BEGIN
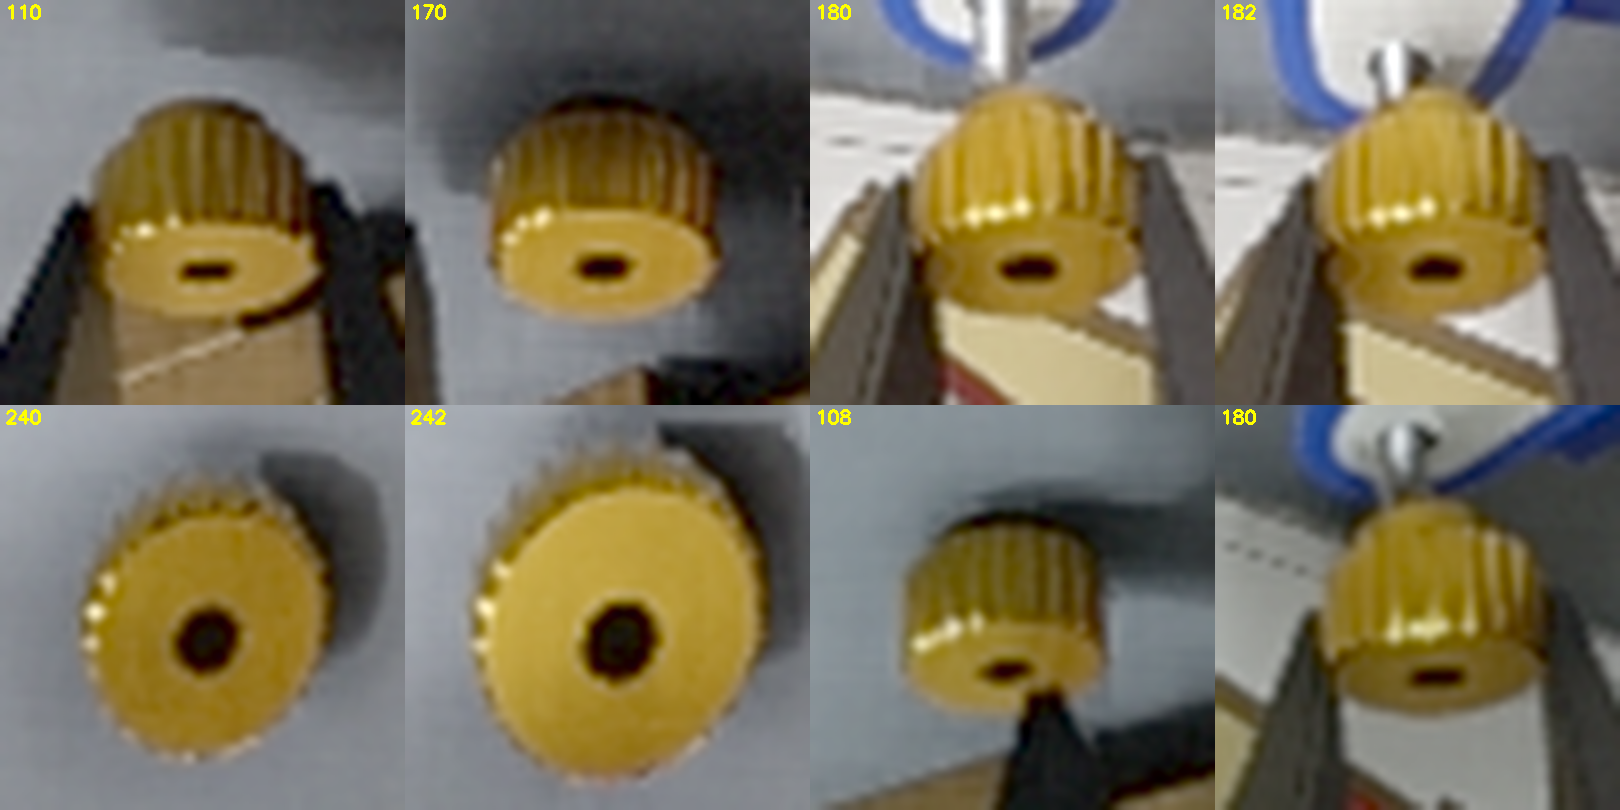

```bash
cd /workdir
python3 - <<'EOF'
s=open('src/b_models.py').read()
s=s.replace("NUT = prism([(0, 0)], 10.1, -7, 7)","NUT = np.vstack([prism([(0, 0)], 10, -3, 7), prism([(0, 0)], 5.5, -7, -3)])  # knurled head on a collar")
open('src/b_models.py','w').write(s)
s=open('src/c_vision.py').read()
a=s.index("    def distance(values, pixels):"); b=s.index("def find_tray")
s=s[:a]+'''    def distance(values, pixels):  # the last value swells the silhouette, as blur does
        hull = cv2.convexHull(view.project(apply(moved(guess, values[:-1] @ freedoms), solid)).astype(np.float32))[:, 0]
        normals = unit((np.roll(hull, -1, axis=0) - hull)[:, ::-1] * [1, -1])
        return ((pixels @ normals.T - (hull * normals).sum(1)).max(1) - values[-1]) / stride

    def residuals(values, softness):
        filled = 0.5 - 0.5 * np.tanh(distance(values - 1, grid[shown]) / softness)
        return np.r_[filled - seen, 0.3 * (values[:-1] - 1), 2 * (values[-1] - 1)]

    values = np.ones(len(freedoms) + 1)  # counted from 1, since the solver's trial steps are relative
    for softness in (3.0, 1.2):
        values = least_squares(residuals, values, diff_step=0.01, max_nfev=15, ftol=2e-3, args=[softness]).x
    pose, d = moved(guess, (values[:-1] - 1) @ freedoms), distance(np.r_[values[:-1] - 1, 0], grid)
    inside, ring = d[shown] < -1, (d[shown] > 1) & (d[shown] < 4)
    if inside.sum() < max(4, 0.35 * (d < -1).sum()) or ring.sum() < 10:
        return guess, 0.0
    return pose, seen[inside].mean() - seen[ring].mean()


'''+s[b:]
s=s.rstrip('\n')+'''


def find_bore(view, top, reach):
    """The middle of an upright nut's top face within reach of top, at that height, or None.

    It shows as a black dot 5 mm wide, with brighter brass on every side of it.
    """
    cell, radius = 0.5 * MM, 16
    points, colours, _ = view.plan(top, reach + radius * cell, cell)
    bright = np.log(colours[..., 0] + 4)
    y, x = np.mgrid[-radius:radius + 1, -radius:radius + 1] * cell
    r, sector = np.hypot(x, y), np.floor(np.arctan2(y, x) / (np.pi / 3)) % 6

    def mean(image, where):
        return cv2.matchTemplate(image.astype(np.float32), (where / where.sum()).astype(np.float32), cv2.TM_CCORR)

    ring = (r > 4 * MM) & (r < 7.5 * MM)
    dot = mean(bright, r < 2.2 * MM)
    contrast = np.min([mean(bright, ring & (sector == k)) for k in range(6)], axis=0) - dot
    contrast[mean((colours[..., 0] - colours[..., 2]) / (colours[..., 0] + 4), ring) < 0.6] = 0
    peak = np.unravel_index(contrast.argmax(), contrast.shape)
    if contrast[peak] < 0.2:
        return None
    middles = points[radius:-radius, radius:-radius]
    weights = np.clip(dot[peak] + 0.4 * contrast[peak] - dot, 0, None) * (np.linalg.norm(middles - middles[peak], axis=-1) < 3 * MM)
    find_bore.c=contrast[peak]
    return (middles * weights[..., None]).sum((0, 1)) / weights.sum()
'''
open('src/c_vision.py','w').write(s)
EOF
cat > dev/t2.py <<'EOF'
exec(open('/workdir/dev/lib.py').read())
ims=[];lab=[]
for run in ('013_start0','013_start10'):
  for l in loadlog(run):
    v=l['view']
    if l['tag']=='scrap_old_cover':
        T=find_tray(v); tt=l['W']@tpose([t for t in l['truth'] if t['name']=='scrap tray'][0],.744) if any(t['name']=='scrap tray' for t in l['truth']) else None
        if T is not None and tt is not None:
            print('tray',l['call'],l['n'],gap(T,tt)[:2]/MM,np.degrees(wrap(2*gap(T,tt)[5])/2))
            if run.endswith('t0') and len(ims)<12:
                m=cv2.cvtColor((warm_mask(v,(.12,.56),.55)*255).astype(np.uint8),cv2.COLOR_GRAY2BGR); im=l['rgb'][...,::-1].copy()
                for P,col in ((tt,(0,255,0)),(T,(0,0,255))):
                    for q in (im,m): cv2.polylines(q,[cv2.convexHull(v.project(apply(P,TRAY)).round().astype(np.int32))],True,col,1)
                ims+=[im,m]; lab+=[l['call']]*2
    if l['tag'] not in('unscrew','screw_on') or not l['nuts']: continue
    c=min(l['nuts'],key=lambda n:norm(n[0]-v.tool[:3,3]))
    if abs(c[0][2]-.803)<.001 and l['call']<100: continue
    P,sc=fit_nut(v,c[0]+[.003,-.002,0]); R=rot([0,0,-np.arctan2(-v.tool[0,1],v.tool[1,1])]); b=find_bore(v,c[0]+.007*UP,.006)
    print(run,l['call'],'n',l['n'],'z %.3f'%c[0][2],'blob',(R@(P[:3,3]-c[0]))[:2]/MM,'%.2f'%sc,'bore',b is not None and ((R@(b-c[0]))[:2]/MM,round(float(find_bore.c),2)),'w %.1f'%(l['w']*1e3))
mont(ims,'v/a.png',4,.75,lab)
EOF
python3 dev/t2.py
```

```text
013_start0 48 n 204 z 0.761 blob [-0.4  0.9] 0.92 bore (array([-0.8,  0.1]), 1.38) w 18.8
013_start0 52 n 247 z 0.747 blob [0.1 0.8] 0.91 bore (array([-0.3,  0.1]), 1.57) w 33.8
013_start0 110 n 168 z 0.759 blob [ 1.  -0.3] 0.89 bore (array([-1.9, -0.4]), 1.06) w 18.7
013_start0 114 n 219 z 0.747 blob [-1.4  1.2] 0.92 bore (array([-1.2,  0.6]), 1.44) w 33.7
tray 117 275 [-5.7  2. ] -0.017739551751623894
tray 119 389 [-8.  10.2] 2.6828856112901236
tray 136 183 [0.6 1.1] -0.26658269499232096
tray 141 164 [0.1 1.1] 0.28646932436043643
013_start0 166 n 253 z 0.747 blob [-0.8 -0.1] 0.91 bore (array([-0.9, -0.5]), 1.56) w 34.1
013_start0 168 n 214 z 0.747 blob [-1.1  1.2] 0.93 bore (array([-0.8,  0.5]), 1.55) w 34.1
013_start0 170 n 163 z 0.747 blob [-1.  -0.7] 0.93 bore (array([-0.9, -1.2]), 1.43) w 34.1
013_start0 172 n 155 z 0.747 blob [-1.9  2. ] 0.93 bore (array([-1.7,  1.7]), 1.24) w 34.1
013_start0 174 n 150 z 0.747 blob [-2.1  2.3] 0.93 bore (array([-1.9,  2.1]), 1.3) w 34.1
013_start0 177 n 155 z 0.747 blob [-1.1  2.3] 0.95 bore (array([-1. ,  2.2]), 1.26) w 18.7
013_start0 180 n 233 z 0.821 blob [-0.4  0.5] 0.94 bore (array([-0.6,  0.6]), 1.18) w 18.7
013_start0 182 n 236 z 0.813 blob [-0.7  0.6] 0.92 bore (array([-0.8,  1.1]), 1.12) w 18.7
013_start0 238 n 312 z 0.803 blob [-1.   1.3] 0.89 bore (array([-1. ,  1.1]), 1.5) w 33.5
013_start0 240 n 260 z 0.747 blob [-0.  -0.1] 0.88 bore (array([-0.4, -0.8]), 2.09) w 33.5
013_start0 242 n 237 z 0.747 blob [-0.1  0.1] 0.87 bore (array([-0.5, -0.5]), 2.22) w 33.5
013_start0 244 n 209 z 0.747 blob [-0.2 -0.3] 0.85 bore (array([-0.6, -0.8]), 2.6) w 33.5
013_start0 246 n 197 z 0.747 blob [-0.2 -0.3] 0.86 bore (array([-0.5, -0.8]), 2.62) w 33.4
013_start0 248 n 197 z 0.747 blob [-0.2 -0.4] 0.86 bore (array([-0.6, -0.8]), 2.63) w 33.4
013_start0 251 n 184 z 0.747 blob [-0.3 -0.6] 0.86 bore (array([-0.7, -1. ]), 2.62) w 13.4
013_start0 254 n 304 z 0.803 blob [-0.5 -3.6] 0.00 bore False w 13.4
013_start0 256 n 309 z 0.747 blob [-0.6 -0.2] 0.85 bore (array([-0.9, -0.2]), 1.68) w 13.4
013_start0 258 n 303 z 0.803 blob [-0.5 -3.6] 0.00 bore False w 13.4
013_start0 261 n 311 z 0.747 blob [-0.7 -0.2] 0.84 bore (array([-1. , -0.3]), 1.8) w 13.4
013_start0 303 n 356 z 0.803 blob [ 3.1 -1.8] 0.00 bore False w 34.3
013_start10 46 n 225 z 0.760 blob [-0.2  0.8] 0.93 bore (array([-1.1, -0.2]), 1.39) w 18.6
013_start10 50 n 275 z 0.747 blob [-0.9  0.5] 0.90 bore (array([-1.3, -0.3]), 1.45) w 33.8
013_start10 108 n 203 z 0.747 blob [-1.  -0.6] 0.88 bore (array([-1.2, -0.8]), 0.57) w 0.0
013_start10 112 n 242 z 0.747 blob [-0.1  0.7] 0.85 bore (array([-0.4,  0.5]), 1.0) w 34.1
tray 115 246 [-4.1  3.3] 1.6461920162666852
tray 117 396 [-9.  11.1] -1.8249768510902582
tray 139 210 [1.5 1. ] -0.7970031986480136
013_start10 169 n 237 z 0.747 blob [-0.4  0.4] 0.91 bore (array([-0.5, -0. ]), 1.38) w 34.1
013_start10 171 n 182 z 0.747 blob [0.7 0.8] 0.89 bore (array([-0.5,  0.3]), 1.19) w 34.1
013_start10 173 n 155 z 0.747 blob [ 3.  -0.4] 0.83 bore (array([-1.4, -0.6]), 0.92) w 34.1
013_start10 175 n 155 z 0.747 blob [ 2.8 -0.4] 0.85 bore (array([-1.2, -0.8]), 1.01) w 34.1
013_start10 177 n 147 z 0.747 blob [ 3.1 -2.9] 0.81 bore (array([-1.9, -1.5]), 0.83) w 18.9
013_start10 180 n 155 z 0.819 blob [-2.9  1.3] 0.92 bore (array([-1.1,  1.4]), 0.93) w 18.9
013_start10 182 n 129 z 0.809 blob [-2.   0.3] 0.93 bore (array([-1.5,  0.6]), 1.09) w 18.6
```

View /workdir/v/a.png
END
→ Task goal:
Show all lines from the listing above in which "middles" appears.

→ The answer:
    middles = points[radius:-radius, radius:-radius]
    weights = np.clip(dot[peak] + 0.4 * contrast[peak] - dot, 0, None) * (np.linalg.norm(middles - middles[peak], axis=-1) < 3 * MM)
    return (middles * weights[..., None]).sum((0, 1)) / weights.sum()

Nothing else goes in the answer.